During the New York Comic Con panel for "The X-Files," a 17-year-old boy stepped up to the microphone to ask a question, and just like that, longtime fans saw what the new generation looks like.
It’s a generation that never had to wait week to week to see Fox Mulder and Dana Scully's latest exploits, huddled in a dark room, giddy with anticipation as that eerie theme song blasted, promising mystery, conspiracy and sexual tension. But that day they did. We all did.

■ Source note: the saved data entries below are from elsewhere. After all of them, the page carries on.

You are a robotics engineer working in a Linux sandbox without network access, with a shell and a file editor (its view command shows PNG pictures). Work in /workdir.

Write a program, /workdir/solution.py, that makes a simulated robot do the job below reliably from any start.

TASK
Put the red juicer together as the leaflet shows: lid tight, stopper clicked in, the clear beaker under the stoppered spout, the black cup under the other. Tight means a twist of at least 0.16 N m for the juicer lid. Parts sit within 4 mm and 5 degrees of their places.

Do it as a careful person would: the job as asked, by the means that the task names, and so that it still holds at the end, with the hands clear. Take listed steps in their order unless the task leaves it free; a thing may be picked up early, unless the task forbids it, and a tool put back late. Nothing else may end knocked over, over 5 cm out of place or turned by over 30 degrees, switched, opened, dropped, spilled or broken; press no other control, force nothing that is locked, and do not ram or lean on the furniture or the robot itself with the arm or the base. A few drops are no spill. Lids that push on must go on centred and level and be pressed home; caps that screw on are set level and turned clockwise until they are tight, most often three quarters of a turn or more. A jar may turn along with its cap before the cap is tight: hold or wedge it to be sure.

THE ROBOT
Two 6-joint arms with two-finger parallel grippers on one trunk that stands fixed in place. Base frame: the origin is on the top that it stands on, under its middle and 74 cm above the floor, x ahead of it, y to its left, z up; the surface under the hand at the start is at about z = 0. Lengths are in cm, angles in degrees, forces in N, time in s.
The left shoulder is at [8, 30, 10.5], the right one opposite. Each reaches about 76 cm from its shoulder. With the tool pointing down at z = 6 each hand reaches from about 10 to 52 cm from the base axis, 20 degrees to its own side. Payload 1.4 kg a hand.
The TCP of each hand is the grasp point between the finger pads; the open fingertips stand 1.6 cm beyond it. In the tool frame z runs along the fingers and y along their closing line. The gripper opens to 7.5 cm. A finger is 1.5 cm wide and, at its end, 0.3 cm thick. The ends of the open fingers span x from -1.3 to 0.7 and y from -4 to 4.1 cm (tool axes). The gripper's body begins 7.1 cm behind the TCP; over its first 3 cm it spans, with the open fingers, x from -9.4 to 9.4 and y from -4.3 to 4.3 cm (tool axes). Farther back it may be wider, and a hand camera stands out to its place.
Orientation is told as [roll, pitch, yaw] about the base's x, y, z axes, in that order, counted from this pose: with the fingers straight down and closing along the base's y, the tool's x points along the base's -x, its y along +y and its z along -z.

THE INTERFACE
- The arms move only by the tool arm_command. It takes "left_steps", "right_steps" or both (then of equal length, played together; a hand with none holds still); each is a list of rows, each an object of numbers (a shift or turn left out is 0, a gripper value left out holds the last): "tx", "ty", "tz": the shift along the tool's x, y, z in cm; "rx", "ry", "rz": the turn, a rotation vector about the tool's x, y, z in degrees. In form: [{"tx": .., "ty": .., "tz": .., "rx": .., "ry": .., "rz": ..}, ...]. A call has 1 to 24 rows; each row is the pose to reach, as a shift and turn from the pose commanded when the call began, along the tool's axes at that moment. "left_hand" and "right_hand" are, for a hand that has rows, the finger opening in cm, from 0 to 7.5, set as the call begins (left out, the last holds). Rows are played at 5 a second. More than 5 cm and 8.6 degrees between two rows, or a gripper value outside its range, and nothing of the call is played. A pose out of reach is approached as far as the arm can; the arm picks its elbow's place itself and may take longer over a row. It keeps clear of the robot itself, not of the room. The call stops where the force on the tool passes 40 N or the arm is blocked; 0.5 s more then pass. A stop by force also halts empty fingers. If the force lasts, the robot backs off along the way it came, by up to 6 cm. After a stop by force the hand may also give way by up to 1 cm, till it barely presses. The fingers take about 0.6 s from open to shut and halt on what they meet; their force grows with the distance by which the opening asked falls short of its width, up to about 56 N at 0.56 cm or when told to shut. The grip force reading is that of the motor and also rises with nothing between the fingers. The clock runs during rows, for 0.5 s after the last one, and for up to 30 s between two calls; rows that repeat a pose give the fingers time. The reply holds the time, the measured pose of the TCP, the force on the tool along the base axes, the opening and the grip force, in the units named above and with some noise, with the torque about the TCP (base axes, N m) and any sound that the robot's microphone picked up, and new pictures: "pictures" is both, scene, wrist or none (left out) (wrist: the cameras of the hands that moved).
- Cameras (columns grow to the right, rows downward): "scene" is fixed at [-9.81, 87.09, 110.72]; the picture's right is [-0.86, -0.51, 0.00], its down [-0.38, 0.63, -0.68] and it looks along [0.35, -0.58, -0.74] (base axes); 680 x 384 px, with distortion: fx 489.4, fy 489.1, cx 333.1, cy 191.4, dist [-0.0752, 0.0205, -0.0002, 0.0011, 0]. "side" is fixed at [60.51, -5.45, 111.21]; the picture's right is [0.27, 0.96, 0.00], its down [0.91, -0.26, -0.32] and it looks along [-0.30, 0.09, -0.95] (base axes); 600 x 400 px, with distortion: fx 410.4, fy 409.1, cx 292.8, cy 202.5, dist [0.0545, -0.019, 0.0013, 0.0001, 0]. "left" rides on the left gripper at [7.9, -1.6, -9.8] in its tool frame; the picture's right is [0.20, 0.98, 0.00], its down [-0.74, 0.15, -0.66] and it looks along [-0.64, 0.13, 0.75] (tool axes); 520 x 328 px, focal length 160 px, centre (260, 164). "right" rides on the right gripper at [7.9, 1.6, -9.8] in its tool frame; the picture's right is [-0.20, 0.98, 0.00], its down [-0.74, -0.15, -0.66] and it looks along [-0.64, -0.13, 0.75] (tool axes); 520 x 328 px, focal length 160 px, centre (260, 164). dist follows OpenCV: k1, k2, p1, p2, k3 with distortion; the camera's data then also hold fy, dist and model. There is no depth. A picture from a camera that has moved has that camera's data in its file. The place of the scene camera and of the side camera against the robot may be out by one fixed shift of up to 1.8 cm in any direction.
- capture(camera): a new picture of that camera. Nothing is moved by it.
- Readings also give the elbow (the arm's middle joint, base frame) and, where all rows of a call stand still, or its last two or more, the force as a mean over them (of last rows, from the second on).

Gathered in NYCC's Main Stage, 3,000 "X-Files" fans witnessed the rebirth of the series that made the masses want to believe. Titled, "My Struggle," the first episode of Fox’s limited revival not only needed to succinctly set up what Mulder (David Duchovny) and Scully (Gillian Anderson) have been up to for the past 13 years, but also had to provide an accessible entry point for newcomers to the franchise. And it did an admirable job, thanks to some smoldering voiceover, new discoveries and next-level TV spectacle.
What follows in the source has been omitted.